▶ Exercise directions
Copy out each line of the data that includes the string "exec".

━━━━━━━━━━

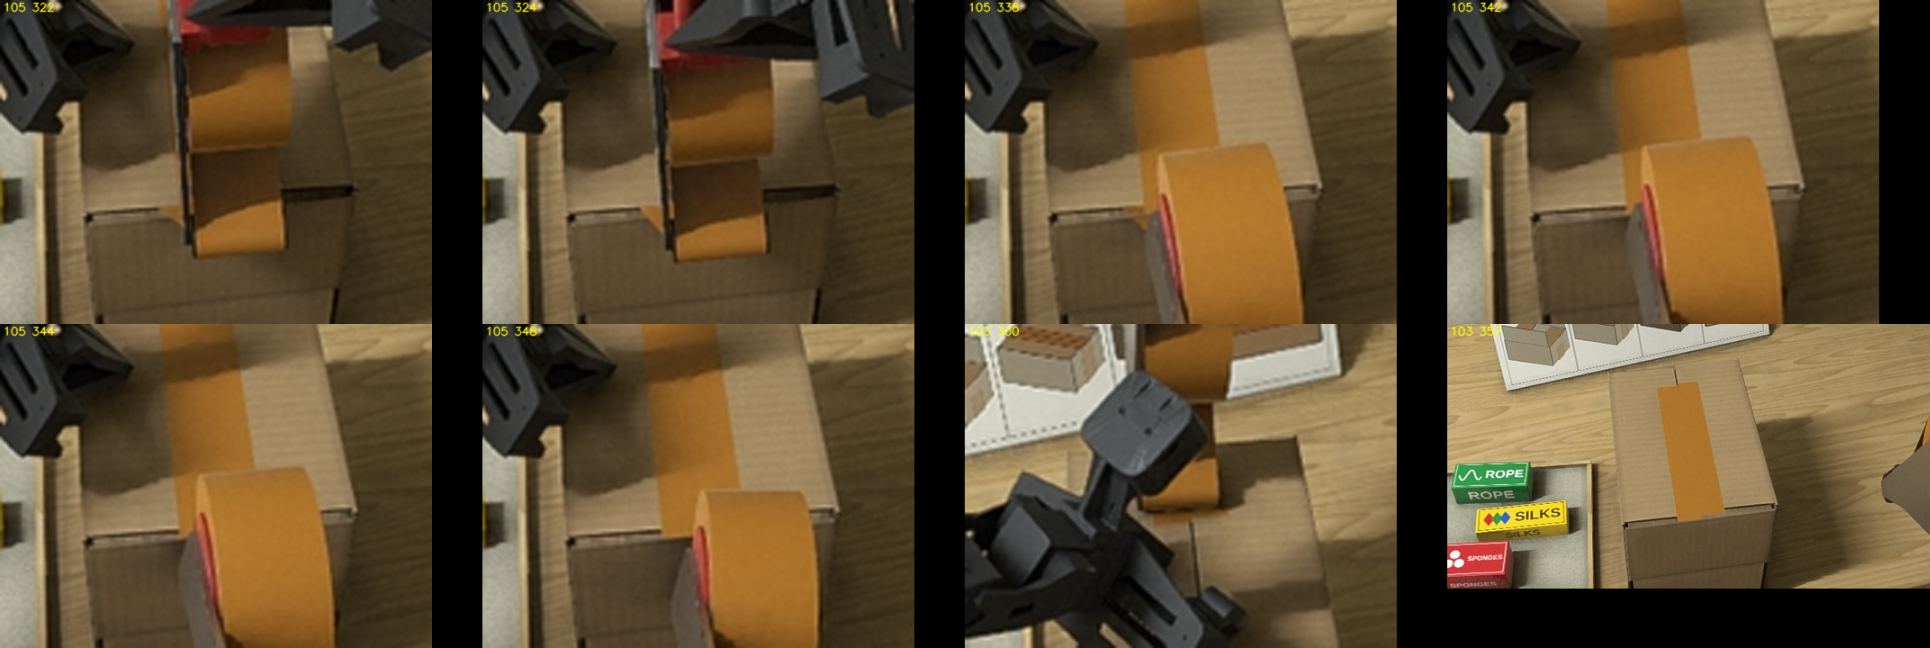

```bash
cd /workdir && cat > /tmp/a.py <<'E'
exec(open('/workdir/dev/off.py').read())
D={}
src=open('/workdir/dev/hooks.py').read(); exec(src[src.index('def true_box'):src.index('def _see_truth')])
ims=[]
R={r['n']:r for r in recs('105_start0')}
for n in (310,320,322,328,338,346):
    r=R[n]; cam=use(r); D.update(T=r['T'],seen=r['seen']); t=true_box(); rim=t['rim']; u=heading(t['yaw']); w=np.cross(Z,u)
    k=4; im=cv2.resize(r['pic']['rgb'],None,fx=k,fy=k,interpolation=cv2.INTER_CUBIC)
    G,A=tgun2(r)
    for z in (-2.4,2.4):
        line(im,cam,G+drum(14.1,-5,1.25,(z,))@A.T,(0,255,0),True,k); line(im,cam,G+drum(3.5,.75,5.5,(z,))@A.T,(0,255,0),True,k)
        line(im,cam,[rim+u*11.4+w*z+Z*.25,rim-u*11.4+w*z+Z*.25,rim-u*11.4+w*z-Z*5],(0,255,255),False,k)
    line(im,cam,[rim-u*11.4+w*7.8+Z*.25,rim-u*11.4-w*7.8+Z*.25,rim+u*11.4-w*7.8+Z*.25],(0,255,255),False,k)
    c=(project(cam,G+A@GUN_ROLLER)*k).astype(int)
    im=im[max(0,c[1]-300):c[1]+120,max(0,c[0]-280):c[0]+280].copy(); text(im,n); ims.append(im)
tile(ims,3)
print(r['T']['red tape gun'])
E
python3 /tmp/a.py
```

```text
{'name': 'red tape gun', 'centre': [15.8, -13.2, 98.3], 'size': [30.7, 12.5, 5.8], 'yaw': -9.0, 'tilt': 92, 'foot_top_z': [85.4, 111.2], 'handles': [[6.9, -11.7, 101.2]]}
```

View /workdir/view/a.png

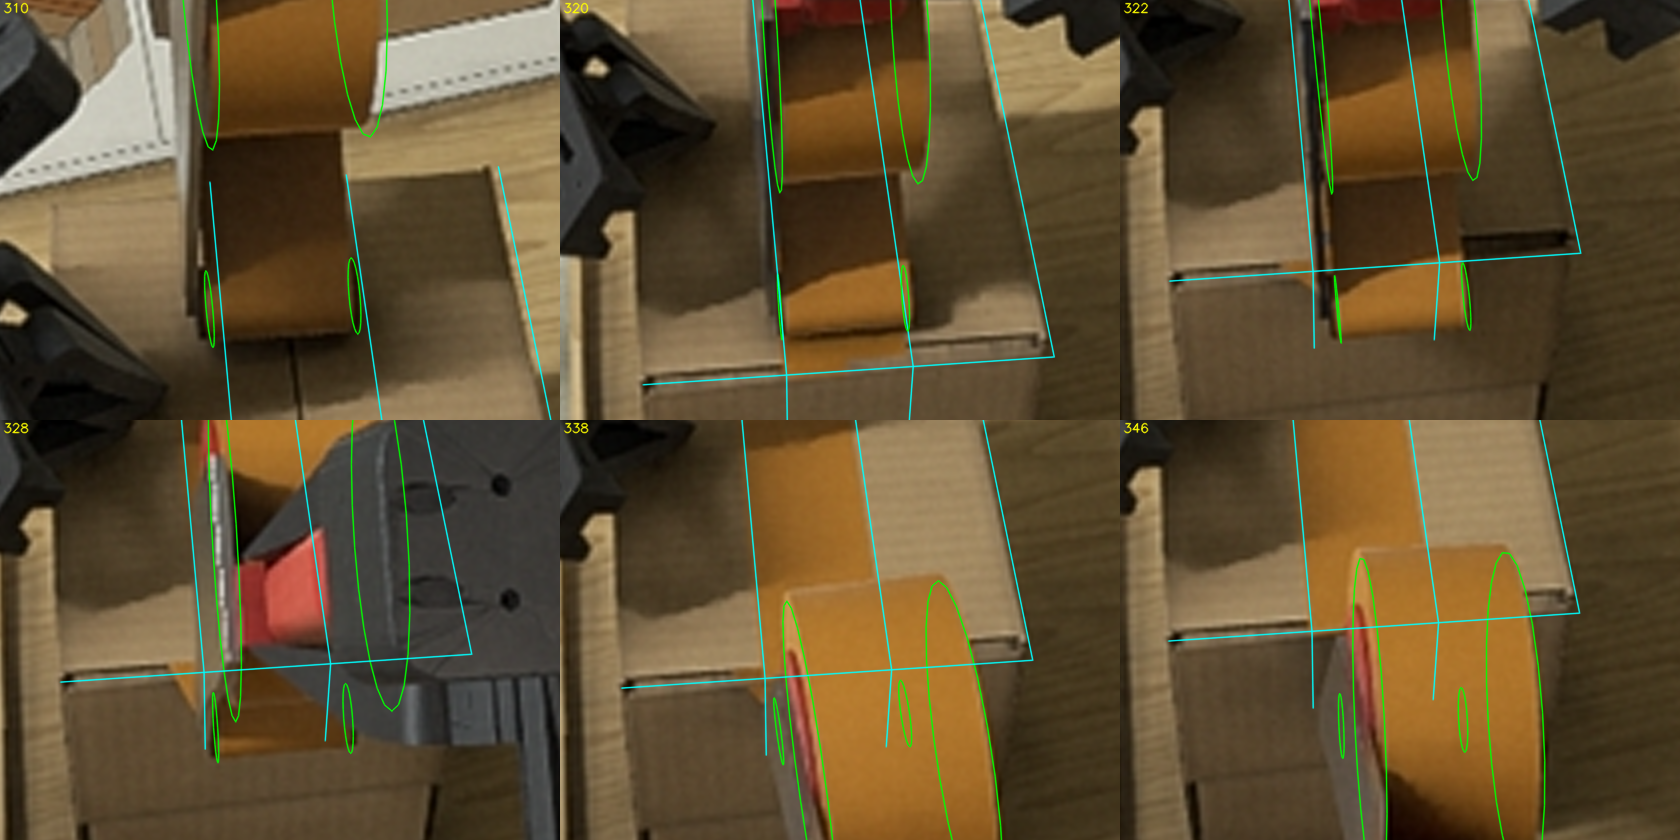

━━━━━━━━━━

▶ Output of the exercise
exec(open('/workdir/dev/off.py').read())
src=open('/workdir/dev/hooks.py').read(); exec(src[src.index('def true_box'):src.index('def _see_truth')])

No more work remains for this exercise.